Vice-versa, with the Word Traditional Music theme of the 2021 edition, the Chinese audiences were introduced to a wide variety of the world’s mainstream culture as well as folklore traditions, including performances of traditional music from Bulgaria, Italy, Martinique, Norway, and St Kitts and Nevis. With its conference programme and expo section, IMX facilitated a better understanding of the global market for China’s music business with aspirations to go overseas as well as a direly sought understanding by international companies on how to enter China as a market and how to conduct business within the market (IMX, 2021). Thus the cultural product (IMX) is viewed as a shared space in which meaning is negotiated to suit both cultural and economical needs of the participants (Georgiev, 2023).

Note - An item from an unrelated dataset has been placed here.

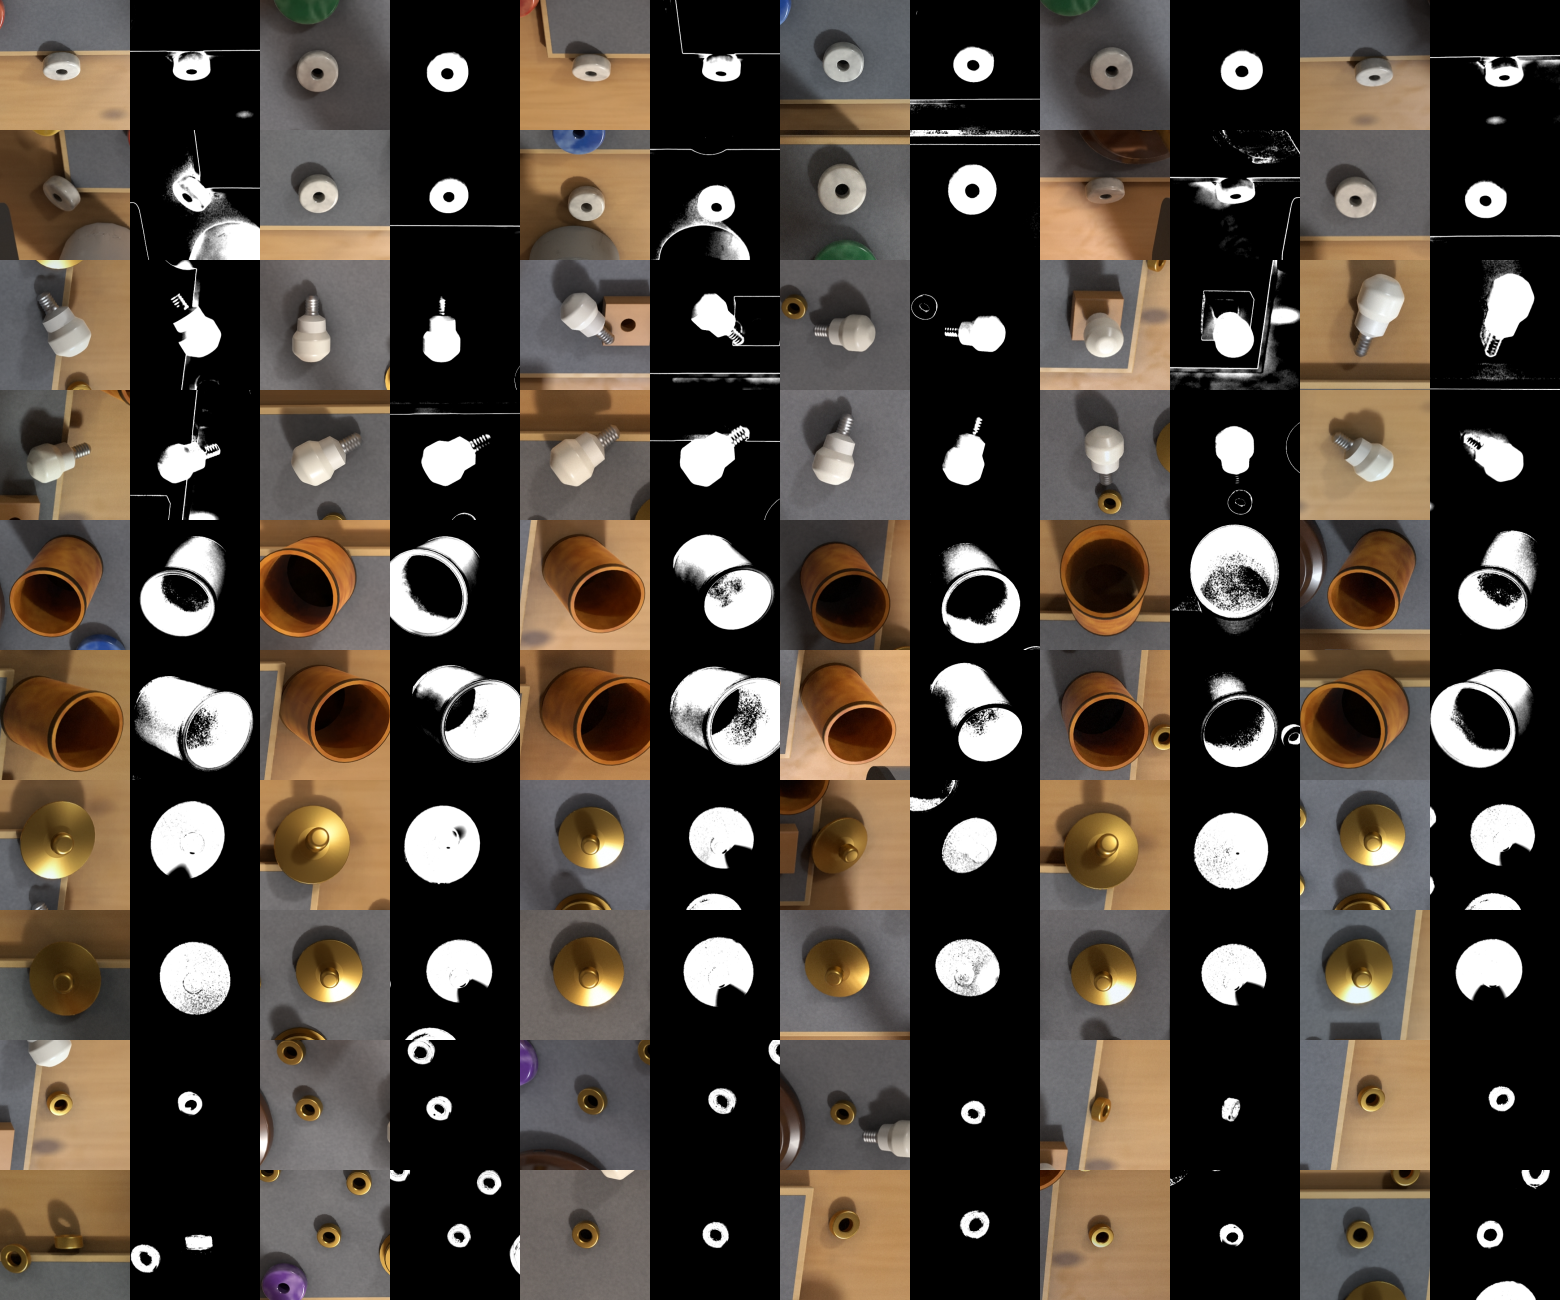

IMX introduced to a global audience of millions, one of Kanjian’s priority projects Yuedian (乐典). Yuedian is a collection of Chinese traditional music and consists of three series: “Instruments”, “Opera” and “Ballads”, which contain the musical ideas and musical culture of the last 5,000 years of China, allowing them to exude their unique charm in the new era and let the world hear the sound of the East. It brings together 5,000 years of Chinese instruments and music to create an unprecedented “Chinese Sound Map” (Georgiev, 2023).